Crin Antonescu: "You and the Government are like a drunken locomotive driver, high on the reforms you are proposing"

The President of the National Liberal Party, senator Crin Antonescu in turn criticized the current government, by metaphorically comparing it to a "drunken locomotive mechanic".

Crin Antonescu said: "In Romania, people go on strike, go out on the street to protest, while some people sit around in an office discussing who stays and who goes, and voices of shady businessmen ring louder than the weapons of policemen. You and the Government are like a drunken locomotive driver, high on the reforms you are proposing, and you think that after 20 years Romania is actually seeing any real reforms. You and your minister just party in the cab. Unfortunately, prime-minister, the cars have detached, and in the end it"s every man for himself".

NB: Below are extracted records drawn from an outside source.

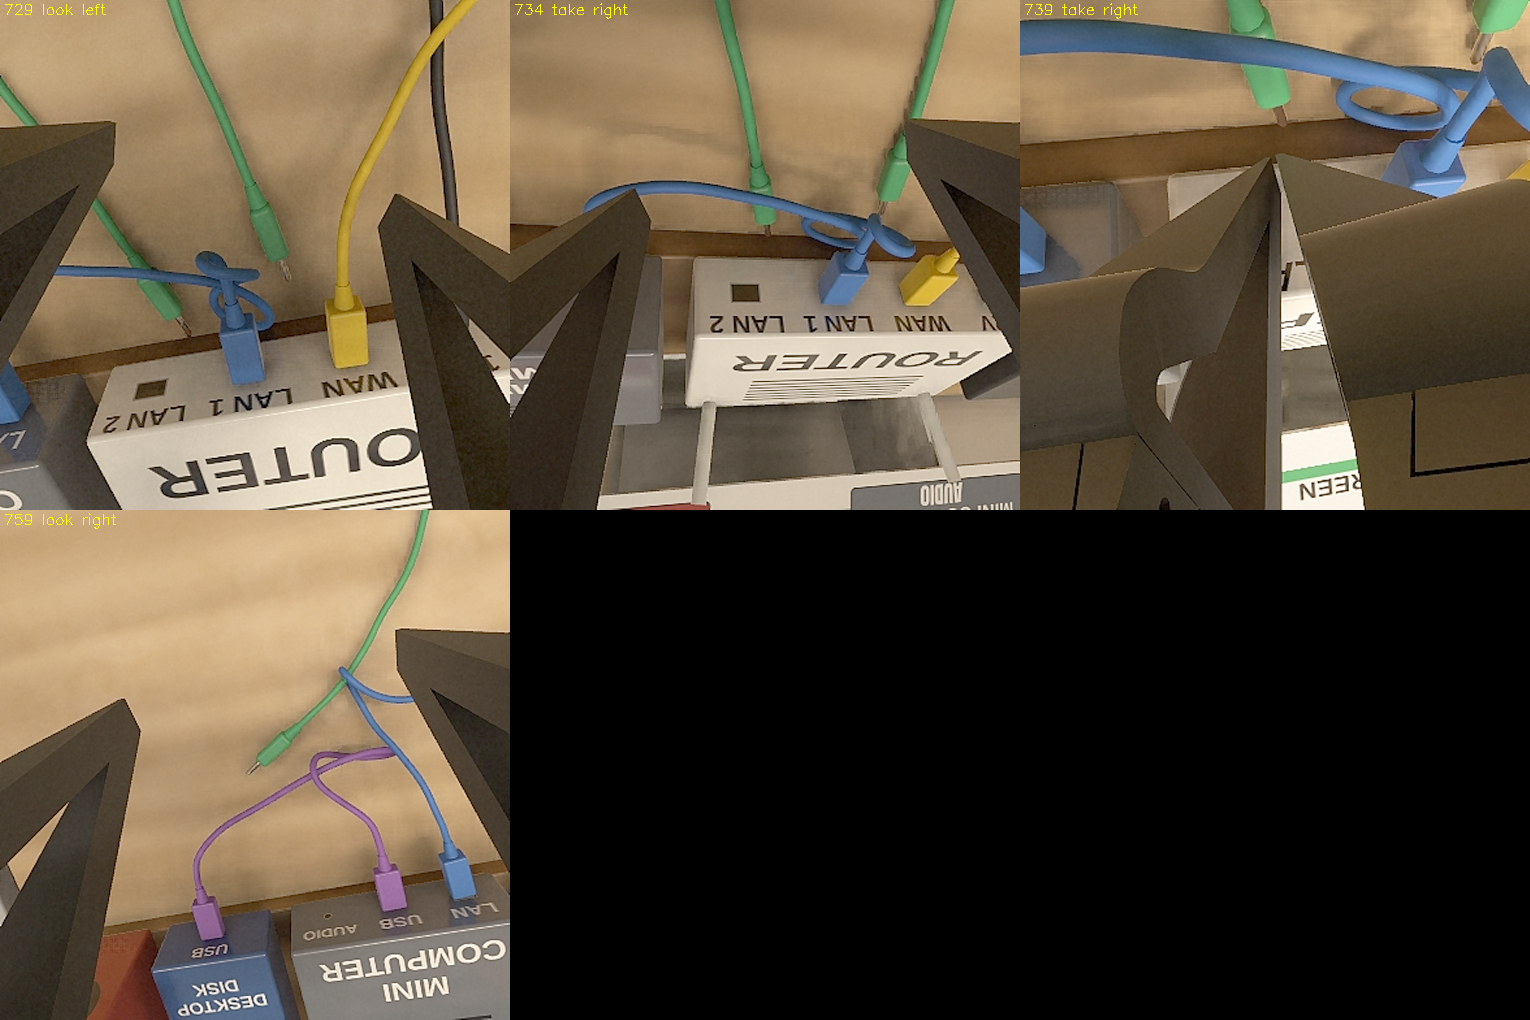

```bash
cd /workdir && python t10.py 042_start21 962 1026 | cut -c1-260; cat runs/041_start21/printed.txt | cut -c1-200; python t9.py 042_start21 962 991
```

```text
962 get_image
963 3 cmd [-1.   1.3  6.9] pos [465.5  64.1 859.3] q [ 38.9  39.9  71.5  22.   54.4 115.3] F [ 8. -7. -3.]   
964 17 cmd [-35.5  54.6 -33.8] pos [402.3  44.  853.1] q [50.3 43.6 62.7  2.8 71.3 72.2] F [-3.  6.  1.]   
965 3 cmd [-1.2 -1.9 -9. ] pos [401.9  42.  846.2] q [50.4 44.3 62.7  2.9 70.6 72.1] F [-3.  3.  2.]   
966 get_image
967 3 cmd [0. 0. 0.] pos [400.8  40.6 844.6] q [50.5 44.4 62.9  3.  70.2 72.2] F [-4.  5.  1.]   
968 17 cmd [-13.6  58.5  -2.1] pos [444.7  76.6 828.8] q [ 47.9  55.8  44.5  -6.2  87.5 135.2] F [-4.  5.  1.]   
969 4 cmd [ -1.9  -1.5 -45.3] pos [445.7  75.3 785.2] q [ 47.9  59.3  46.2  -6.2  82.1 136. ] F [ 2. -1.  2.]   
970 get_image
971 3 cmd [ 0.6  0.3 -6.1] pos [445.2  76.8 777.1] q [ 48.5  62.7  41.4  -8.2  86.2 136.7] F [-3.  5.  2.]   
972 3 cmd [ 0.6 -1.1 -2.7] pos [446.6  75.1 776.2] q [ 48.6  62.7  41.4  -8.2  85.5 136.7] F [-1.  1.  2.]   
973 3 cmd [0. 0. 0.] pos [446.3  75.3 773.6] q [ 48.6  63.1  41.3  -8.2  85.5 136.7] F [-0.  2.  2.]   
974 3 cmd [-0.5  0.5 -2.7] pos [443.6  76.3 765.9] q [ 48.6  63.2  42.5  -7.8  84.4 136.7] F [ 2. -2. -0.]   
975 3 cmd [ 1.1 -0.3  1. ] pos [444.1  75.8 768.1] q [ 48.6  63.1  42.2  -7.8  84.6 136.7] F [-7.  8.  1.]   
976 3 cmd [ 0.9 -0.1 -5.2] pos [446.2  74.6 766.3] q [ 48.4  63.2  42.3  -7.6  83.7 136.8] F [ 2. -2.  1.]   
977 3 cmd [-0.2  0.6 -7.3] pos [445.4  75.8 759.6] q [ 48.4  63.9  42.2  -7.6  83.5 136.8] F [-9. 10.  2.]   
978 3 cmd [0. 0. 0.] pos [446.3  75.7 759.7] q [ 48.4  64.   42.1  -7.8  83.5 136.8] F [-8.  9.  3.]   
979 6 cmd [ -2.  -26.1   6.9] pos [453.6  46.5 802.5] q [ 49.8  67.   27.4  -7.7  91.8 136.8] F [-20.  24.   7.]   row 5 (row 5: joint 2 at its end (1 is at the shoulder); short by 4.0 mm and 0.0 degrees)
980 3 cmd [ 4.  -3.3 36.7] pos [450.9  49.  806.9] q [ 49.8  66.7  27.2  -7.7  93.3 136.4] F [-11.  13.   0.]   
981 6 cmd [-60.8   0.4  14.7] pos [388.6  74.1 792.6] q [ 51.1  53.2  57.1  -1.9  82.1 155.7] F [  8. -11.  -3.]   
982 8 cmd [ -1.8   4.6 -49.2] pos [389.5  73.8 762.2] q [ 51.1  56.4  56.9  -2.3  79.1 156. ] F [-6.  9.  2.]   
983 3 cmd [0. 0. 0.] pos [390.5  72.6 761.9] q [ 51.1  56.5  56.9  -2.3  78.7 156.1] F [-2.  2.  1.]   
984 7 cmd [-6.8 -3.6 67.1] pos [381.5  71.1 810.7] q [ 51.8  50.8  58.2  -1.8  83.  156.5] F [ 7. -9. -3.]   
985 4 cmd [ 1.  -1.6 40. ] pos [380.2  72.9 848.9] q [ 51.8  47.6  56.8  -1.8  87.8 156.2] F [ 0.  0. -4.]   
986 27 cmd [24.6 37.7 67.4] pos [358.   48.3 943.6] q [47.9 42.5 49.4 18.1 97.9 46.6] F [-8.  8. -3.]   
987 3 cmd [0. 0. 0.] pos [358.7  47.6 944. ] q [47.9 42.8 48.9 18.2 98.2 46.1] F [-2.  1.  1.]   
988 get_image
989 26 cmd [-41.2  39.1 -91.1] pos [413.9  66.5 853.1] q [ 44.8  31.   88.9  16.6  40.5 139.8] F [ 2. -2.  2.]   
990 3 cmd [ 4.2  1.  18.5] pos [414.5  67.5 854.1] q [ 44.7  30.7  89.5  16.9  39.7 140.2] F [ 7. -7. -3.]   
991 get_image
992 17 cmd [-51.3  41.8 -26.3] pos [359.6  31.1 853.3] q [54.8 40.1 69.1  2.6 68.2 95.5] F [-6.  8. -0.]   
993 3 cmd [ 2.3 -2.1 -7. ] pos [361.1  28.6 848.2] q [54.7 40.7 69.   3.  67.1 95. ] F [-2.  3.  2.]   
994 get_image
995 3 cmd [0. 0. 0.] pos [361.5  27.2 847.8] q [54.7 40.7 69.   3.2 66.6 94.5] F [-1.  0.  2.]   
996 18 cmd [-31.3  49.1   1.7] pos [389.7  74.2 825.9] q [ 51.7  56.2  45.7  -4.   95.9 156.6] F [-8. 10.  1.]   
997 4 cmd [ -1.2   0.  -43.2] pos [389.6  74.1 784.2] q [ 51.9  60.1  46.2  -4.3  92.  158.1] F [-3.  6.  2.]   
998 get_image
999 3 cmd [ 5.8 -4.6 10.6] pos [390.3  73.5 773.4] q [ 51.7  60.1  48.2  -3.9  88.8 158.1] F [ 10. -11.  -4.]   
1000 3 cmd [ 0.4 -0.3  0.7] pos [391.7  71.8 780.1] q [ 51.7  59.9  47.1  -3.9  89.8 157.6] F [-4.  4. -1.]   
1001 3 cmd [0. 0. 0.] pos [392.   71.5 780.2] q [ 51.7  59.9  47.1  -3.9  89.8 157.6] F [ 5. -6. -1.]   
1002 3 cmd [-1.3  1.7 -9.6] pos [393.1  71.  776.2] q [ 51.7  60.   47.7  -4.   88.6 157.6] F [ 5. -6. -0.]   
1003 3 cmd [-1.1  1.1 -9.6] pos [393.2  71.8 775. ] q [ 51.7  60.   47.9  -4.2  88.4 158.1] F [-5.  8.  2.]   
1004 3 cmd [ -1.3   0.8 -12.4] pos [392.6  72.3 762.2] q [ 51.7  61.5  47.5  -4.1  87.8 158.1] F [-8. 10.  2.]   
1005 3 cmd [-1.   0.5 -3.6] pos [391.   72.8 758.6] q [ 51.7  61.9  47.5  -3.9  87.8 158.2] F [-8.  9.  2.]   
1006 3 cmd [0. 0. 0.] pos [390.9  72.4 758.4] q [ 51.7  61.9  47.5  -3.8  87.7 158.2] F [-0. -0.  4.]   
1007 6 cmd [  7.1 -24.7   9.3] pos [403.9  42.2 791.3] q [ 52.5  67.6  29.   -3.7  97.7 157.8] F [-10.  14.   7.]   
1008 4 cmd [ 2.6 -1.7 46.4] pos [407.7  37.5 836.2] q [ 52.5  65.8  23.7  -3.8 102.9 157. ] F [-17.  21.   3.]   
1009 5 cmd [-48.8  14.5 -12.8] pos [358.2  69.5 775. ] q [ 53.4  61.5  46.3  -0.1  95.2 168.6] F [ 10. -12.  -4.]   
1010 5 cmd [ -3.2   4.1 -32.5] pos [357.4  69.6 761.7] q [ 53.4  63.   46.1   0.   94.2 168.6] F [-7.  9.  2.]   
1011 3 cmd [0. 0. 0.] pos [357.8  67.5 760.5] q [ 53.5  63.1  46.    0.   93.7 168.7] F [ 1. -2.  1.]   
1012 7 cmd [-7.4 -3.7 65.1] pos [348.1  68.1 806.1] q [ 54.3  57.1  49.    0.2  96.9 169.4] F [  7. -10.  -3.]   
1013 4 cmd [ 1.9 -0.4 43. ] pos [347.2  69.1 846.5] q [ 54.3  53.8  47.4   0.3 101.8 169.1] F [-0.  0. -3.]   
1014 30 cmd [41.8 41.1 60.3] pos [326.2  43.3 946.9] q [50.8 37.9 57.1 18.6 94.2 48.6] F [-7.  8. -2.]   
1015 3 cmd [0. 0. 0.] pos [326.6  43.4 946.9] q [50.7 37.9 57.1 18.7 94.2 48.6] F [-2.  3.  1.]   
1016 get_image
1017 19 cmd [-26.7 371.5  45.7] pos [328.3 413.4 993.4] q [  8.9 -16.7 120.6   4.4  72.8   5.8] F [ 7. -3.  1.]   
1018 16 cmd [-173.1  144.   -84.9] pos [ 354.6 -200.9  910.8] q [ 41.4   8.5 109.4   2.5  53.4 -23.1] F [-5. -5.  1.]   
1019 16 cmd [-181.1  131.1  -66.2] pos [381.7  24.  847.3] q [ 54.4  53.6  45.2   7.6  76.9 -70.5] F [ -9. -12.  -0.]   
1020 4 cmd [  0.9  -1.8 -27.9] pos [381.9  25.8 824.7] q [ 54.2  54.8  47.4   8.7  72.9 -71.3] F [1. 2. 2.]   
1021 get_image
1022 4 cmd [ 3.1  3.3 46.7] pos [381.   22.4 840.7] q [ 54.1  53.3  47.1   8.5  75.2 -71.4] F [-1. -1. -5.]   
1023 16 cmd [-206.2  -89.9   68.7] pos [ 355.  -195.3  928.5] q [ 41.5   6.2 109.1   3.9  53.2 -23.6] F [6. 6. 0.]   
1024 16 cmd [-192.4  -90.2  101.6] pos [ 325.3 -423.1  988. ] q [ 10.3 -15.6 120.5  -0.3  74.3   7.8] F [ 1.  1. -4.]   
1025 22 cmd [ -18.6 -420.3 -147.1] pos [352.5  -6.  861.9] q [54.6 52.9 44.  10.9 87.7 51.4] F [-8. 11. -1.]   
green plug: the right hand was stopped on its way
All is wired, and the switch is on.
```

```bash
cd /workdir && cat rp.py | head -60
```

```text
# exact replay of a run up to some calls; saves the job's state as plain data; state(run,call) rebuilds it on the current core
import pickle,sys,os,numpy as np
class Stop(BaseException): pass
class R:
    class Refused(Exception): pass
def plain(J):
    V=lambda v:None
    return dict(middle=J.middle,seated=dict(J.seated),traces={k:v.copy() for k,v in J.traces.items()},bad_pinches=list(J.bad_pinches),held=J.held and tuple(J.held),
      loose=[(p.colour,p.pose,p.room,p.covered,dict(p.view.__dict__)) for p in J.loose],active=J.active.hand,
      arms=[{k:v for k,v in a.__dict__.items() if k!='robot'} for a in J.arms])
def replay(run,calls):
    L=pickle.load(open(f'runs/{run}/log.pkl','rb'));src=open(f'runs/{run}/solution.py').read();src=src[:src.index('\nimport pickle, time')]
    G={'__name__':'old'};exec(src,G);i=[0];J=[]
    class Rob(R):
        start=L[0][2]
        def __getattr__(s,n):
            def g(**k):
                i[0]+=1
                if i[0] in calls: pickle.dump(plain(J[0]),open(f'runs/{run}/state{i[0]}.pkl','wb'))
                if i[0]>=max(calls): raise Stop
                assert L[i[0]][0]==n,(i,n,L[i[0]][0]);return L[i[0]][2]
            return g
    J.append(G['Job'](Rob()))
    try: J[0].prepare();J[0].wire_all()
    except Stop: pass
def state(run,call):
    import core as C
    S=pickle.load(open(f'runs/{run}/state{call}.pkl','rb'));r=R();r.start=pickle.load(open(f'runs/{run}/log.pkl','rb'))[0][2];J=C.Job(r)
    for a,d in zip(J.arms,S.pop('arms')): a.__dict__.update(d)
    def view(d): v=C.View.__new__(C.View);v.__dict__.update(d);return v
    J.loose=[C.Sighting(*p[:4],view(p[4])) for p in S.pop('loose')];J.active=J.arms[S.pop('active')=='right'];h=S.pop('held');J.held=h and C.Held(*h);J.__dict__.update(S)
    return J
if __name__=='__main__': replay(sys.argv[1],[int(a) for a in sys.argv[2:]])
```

In reply, Prime-Minister Emil Boc said that Crin Antonescu"s speech can be easily summed in one phrase: "It"s easy to write lyrics, but harder to give them meaning", and concluded that politics requires action, not words.

President of the National Liberal Party (PNL), Crin Antonescu, added that this "incoherent and unconstitutional law" is part of a governing program that was not clearly explained from the beginning, according to the principle "you can"t pay all we can borrow".

Crin Antonescu argued in favor of the motion to make sure members of the current government could "look each other in the eye come winter".